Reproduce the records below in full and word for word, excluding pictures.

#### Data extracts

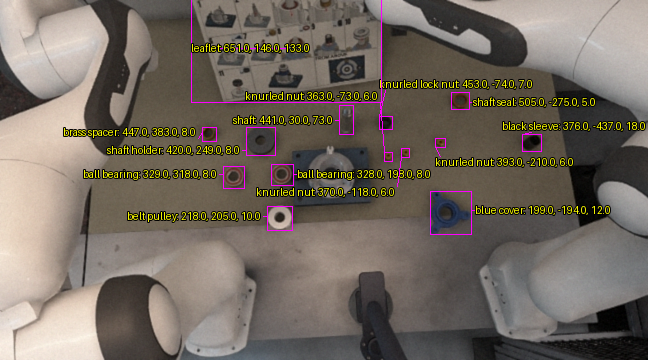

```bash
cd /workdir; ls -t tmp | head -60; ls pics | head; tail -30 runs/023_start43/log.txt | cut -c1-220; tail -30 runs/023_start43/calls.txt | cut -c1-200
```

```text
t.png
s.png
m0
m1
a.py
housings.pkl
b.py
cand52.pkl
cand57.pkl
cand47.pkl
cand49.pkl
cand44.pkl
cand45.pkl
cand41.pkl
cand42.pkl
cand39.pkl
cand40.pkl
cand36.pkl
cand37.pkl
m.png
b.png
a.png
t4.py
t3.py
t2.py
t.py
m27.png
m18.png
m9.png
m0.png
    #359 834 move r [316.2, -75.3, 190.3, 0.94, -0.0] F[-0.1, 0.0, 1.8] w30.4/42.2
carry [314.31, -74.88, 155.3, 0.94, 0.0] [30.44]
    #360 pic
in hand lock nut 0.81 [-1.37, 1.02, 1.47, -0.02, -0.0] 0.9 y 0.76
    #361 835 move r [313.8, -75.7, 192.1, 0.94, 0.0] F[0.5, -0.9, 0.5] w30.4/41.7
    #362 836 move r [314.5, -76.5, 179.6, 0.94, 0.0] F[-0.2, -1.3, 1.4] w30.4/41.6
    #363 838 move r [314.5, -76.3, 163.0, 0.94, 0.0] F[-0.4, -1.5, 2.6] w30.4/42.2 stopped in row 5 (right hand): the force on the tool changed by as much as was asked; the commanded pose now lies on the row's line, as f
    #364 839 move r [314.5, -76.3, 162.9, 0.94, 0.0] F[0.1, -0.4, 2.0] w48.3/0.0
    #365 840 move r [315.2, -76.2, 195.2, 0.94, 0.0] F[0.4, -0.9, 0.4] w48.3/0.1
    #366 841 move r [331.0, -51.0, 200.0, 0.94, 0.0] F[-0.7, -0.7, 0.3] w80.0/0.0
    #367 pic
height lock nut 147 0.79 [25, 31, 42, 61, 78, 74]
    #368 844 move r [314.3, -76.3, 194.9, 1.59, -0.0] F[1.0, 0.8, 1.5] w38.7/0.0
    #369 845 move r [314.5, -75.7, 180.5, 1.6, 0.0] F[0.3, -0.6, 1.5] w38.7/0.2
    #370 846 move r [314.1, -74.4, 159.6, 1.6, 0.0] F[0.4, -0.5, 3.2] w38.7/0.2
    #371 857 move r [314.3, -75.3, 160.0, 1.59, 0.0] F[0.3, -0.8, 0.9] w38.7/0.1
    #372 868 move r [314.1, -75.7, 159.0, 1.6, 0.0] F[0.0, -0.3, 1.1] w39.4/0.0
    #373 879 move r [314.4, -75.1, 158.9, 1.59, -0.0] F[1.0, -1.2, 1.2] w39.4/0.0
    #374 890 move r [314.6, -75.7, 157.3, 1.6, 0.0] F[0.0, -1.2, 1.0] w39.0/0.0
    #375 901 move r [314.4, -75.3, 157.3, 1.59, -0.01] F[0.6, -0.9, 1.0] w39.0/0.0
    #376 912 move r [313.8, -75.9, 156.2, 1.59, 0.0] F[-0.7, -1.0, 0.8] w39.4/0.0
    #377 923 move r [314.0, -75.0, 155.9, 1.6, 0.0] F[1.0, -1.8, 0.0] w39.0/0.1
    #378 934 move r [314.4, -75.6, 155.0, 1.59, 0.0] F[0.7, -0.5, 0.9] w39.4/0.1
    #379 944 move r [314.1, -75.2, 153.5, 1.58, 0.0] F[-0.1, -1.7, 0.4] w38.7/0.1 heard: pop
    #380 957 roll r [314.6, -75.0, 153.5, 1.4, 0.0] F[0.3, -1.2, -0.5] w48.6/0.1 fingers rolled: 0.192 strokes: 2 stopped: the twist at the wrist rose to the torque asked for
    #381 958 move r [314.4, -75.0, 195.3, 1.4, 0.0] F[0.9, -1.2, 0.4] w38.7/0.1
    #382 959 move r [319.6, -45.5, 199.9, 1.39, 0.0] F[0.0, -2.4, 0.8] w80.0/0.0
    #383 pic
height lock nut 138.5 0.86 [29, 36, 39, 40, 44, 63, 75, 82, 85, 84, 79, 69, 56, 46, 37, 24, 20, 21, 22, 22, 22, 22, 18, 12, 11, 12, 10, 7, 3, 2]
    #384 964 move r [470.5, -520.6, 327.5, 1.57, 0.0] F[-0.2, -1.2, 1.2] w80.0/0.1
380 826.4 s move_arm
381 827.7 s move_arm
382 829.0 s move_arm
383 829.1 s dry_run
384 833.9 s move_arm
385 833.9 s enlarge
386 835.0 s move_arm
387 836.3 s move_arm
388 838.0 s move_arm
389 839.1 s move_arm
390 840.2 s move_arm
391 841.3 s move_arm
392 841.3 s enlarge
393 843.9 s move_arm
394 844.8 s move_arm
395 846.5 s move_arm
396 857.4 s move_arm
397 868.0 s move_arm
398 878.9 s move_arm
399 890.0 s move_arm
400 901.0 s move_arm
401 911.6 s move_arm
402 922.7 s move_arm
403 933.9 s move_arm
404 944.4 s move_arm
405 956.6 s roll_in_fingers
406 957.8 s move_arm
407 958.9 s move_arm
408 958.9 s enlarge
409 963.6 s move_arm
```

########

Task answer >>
```bash
cd /workdir; ls -t tmp | head -60; ls pics | head; tail -30 runs/023_start43/log.txt | cut -c1-220; tail -30 runs/023_start43/calls.txt | cut -c1-200
```

```text
t.png
s.png
m0
m1
a.py
housings.pkl
b.py
cand52.pkl
cand57.pkl
cand47.pkl
cand49.pkl
cand44.pkl
cand45.pkl
cand41.pkl
cand42.pkl
cand39.pkl
cand40.pkl
cand36.pkl
cand37.pkl
m.png
b.png
a.png
t4.py
t3.py
t2.py
t.py
m27.png
m18.png
m9.png
m0.png
    #359 834 move r [316.2, -75.3, 190.3, 0.94, -0.0] F[-0.1, 0.0, 1.8] w30.4/42.2
carry [314.31, -74.88, 155.3, 0.94, 0.0] [30.44]
    #360 pic
in hand lock nut 0.81 [-1.37, 1.02, 1.47, -0.02, -0.0] 0.9 y 0.76
    #361 835 move r [313.8, -75.7, 192.1, 0.94, 0.0] F[0.5, -0.9, 0.5] w30.4/41.7
    #362 836 move r [314.5, -76.5, 179.6, 0.94, 0.0] F[-0.2, -1.3, 1.4] w30.4/41.6
    #363 838 move r [314.5, -76.3, 163.0, 0.94, 0.0] F[-0.4, -1.5, 2.6] w30.4/42.2 stopped in row 5 (right hand): the force on the tool changed by as much as was asked; the commanded pose now lies on the row's line, as f
    #364 839 move r [314.5, -76.3, 162.9, 0.94, 0.0] F[0.1, -0.4, 2.0] w48.3/0.0
    #365 840 move r [315.2, -76.2, 195.2, 0.94, 0.0] F[0.4, -0.9, 0.4] w48.3/0.1
    #366 841 move r [331.0, -51.0, 200.0, 0.94, 0.0] F[-0.7, -0.7, 0.3] w80.0/0.0
    #367 pic
height lock nut 147 0.79 [25, 31, 42, 61, 78, 74]
    #368 844 move r [314.3, -76.3, 194.9, 1.59, -0.0] F[1.0, 0.8, 1.5] w38.7/0.0
    #369 845 move r [314.5, -75.7, 180.5, 1.6, 0.0] F[0.3, -0.6, 1.5] w38.7/0.2
    #370 846 move r [314.1, -74.4, 159.6, 1.6, 0.0] F[0.4, -0.5, 3.2] w38.7/0.2
    #371 857 move r [314.3, -75.3, 160.0, 1.59, 0.0] F[0.3, -0.8, 0.9] w38.7/0.1
    #372 868 move r [314.1, -75.7, 159.0, 1.6, 0.0] F[0.0, -0.3, 1.1] w39.4/0.0
    #373 879 move r [314.4, -75.1, 158.9, 1.59, -0.0] F[1.0, -1.2, 1.2] w39.4/0.0
    #374 890 move r [314.6, -75.7, 157.3, 1.6, 0.0] F[0.0, -1.2, 1.0] w39.0/0.0
    #375 901 move r [314.4, -75.3, 157.3, 1.59, -0.01] F[0.6, -0.9, 1.0] w39.0/0.0
    #376 912 move r [313.8, -75.9, 156.2, 1.59, 0.0] F[-0.7, -1.0, 0.8] w39.4/0.0
    #377 923 move r [314.0, -75.0, 155.9, 1.6, 0.0] F[1.0, -1.8, 0.0] w39.0/0.1
    #378 934 move r [314.4, -75.6, 155.0, 1.59, 0.0] F[0.7, -0.5, 0.9] w39.4/0.1
    #379 944 move r [314.1, -75.2, 153.5, 1.58, 0.0] F[-0.1, -1.7, 0.4] w38.7/0.1 heard: pop
    #380 957 roll r [314.6, -75.0, 153.5, 1.4, 0.0] F[0.3, -1.2, -0.5] w48.6/0.1 fingers rolled: 0.192 strokes: 2 stopped: the twist at the wrist rose to the torque asked for
    #381 958 move r [314.4, -75.0, 195.3, 1.4, 0.0] F[0.9, -1.2, 0.4] w38.7/0.1
    #382 959 move r [319.6, -45.5, 199.9, 1.39, 0.0] F[0.0, -2.4, 0.8] w80.0/0.0
    #383 pic
height lock nut 138.5 0.86 [29, 36, 39, 40, 44, 63, 75, 82, 85, 84, 79, 69, 56, 46, 37, 24, 20, 21, 22, 22, 22, 22, 18, 12, 11, 12, 10, 7, 3, 2]
    #384 964 move r [470.5, -520.6, 327.5, 1.57, 0.0] F[-0.2, -1.2, 1.2] w80.0/0.1
380 826.4 s move_arm
381 827.7 s move_arm
382 829.0 s move_arm
383 829.1 s dry_run
384 833.9 s move_arm
385 833.9 s enlarge
386 835.0 s move_arm
387 836.3 s move_arm
388 838.0 s move_arm
389 839.1 s move_arm
390 840.2 s move_arm
391 841.3 s move_arm
392 841.3 s enlarge
393 843.9 s move_arm
394 844.8 s move_arm
395 846.5 s move_arm
396 857.4 s move_arm
397 868.0 s move_arm
398 878.9 s move_arm
399 890.0 s move_arm
400 901.0 s move_arm
401 911.6 s move_arm
402 922.7 s move_arm
403 933.9 s move_arm
404 944.4 s move_arm
405 956.6 s roll_in_fingers
406 957.8 s move_arm
407 958.9 s move_arm
408 958.9 s enlarge
409 963.6 s move_arm
```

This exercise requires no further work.